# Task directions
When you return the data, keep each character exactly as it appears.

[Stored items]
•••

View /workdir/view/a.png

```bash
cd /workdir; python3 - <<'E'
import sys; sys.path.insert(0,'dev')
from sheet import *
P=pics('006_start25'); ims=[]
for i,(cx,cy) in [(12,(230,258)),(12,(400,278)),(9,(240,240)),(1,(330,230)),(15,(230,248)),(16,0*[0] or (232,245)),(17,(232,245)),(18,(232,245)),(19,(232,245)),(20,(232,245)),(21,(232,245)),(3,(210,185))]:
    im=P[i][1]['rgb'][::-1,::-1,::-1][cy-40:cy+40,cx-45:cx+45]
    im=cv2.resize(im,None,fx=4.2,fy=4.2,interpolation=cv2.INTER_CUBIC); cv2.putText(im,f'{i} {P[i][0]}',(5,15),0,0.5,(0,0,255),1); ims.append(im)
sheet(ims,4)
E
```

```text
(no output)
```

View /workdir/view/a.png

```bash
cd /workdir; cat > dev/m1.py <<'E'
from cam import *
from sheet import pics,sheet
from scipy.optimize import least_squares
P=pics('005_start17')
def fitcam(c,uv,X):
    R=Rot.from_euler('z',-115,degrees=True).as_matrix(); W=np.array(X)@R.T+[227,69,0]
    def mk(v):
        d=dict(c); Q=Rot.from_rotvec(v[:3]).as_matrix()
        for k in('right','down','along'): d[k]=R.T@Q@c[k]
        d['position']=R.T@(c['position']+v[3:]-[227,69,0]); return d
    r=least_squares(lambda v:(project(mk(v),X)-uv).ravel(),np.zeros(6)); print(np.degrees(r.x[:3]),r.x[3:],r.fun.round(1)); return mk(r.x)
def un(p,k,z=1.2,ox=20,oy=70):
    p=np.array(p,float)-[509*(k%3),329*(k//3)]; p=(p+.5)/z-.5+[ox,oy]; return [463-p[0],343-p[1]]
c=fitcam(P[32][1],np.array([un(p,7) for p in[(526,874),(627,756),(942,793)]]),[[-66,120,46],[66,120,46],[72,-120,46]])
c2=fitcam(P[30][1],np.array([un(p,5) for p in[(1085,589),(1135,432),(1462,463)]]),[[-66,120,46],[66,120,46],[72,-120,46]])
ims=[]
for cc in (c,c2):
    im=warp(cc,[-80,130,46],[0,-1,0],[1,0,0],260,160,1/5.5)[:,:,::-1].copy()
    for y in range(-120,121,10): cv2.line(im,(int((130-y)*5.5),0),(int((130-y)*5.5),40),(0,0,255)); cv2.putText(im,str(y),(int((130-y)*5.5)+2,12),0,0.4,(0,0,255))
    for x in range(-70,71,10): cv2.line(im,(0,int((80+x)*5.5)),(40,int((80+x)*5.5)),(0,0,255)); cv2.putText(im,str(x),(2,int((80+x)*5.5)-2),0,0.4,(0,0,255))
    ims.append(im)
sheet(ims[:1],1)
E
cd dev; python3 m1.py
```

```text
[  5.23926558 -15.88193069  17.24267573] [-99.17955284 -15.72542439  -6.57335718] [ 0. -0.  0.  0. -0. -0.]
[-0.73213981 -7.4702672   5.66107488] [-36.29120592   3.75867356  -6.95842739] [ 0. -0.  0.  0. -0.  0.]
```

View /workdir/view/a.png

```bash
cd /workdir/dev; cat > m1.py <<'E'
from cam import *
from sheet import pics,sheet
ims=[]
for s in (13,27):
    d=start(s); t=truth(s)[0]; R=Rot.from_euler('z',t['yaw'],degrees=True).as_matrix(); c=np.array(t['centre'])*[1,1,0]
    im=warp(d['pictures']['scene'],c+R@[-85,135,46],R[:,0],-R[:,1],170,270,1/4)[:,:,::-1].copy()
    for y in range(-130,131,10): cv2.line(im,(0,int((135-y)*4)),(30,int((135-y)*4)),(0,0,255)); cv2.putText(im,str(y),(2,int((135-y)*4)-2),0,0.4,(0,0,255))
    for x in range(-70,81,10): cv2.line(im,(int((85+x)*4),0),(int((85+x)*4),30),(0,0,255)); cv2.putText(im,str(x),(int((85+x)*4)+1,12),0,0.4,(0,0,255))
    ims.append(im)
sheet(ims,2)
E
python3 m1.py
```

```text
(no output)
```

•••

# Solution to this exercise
View /workdir/view/a.png

```bash
cd /workdir; python3 - <<'E'
import sys; sys.path.insert(0,'dev')
from sheet import *
P=pics('006_start25'); ims=[]
for i,(cx,cy) in [(12,(230,258)),(12,(400,278)),(9,(240,240)),(1,(330,230)),(15,(230,248)),(16,0*[0] or (232,245)),(17,(232,245)),(18,(232,245)),(19,(232,245)),(20,(232,245)),(21,(232,245)),(3,(210,185))]:
    im=P[i][1]['rgb'][::-1,::-1,::-1][cy-40:cy+40,cx-45:cx+45]
    im=cv2.resize(im,None,fx=4.2,fy=4.2,interpolation=cv2.INTER_CUBIC); cv2.putText(im,f'{i} {P[i][0]}',(5,15),0,0.5,(0,0,255),1); ims.append(im)
sheet(ims,4)
E
```

```text
(no output)
```

View /workdir/view/a.png

```bash
cd /workdir; cat > dev/m1.py <<'E'
from cam import *
from sheet import pics,sheet
from scipy.optimize import least_squares
P=pics('005_start17')
def fitcam(c,uv,X):
    R=Rot.from_euler('z',-115,degrees=True).as_matrix(); W=np.array(X)@R.T+[227,69,0]
    def mk(v):
        d=dict(c); Q=Rot.from_rotvec(v[:3]).as_matrix()
        for k in('right','down','along'): d[k]=R.T@Q@c[k]
        d['position']=R.T@(c['position']+v[3:]-[227,69,0]); return d
    r=least_squares(lambda v:(project(mk(v),X)-uv).ravel(),np.zeros(6)); print(np.degrees(r.x[:3]),r.x[3:],r.fun.round(1)); return mk(r.x)
def un(p,k,z=1.2,ox=20,oy=70):
    p=np.array(p,float)-[509*(k%3),329*(k//3)]; p=(p+.5)/z-.5+[ox,oy]; return [463-p[0],343-p[1]]
c=fitcam(P[32][1],np.array([un(p,7) for p in[(526,874),(627,756),(942,793)]]),[[-66,120,46],[66,120,46],[72,-120,46]])
c2=fitcam(P[30][1],np.array([un(p,5) for p in[(1085,589),(1135,432),(1462,463)]]),[[-66,120,46],[66,120,46],[72,-120,46]])
ims=[]
for cc in (c,c2):
    im=warp(cc,[-80,130,46],[0,-1,0],[1,0,0],260,160,1/5.5)[:,:,::-1].copy()
    for y in range(-120,121,10): cv2.line(im,(int((130-y)*5.5),0),(int((130-y)*5.5),40),(0,0,255)); cv2.putText(im,str(y),(int((130-y)*5.5)+2,12),0,0.4,(0,0,255))
    for x in range(-70,71,10): cv2.line(im,(0,int((80+x)*5.5)),(40,int((80+x)*5.5)),(0,0,255)); cv2.putText(im,str(x),(2,int((80+x)*5.5)-2),0,0.4,(0,0,255))
    ims.append(im)
sheet(ims[:1],1)
E
cd dev; python3 m1.py
```

```text
[  5.23926558 -15.88193069  17.24267573] [-99.17955284 -15.72542439  -6.57335718] [ 0. -0.  0.  0. -0. -0.]
[-0.73213981 -7.4702672   5.66107488] [-36.29120592   3.75867356  -6.95842739] [ 0. -0.  0.  0. -0.  0.]
```

View /workdir/view/a.png

```bash
cd /workdir/dev; cat > m1.py <<'E'
from cam import *
from sheet import pics,sheet
ims=[]
for s in (13,27):
    d=start(s); t=truth(s)[0]; R=Rot.from_euler('z',t['yaw'],degrees=True).as_matrix(); c=np.array(t['centre'])*[1,1,0]
    im=warp(d['pictures']['scene'],c+R@[-85,135,46],R[:,0],-R[:,1],170,270,1/4)[:,:,::-1].copy()
    for y in range(-130,131,10): cv2.line(im,(0,int((135-y)*4)),(30,int((135-y)*4)),(0,0,255)); cv2.putText(im,str(y),(2,int((135-y)*4)-2),0,0.4,(0,0,255))
    for x in range(-70,81,10): cv2.line(im,(int((85+x)*4),0),(int((85+x)*4),30),(0,0,255)); cv2.putText(im,str(x),(int((85+x)*4)+1,12),0,0.4,(0,0,255))
    ims.append(im)
sheet(ims,2)
E
python3 m1.py
```

```text
(no output)
```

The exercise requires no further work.